普天間基地移設について、かつて鳩山元首相は「最低でも県外」と言ったが、その場合の「県外」は「国内」を意味する。
では、「国外」になるとしたら、それはどこか。具体的にその候補は挙がったことがある。
五年前、私はテニアンに行った。
ハゴイ飛行場を含むテニアン島の北部3分の2にあたる土地は、第二次大戦後、北マリアナ諸島政府から米海兵隊に貸し出されている。しかし軍用機等の配備や駐留部隊はなく、在沖縄海兵隊の演習場としては使用されるが、駐屯地ではない。
2010年、テニアン市長レーモン・デラクルスは普天間基地移設先として、ハゴイ飛行場を含むテニアン島北部への受け入れを表明した。

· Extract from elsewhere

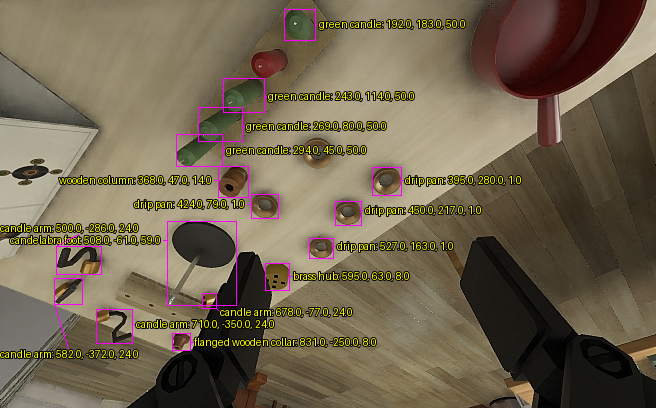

それに乗っかる日本の政治家らもいたが、それは首尾よく運ばなかった。
近年では、米海兵隊と島嶼防衛を主な任務にする陸上自衛隊の共同訓練、上陸演習等が行われているところだ。
十七世紀以来、スペインに占領され、一度は住民全員が追い出され無人島化し野生動物の島になり、ドイツに売却され、日本に占領され、今はアメリカの自治領である、テニアン。
日本へ空襲した編隊、原爆を落とした米軍機も、この島から出発している。
そして、もしもここに普天間にいる米海兵隊部隊が移ってきたら、この島は、いったいどうなっていただろうか。
昨日、沖縄のいくつもの選挙の結果に一喜一憂しながら、別な事情で今自分がこの南の島々のことを考えなければならない時間の中にもいる。
そんなこんなで、基地というものはもともとそうではなかったどこかに作られてきたものだという、しごく当然な事実を前に、あらためて複雑な思いが湧いている。
というわけで私は、沖縄とはまた別な南の島についての仕事に向かっている次第。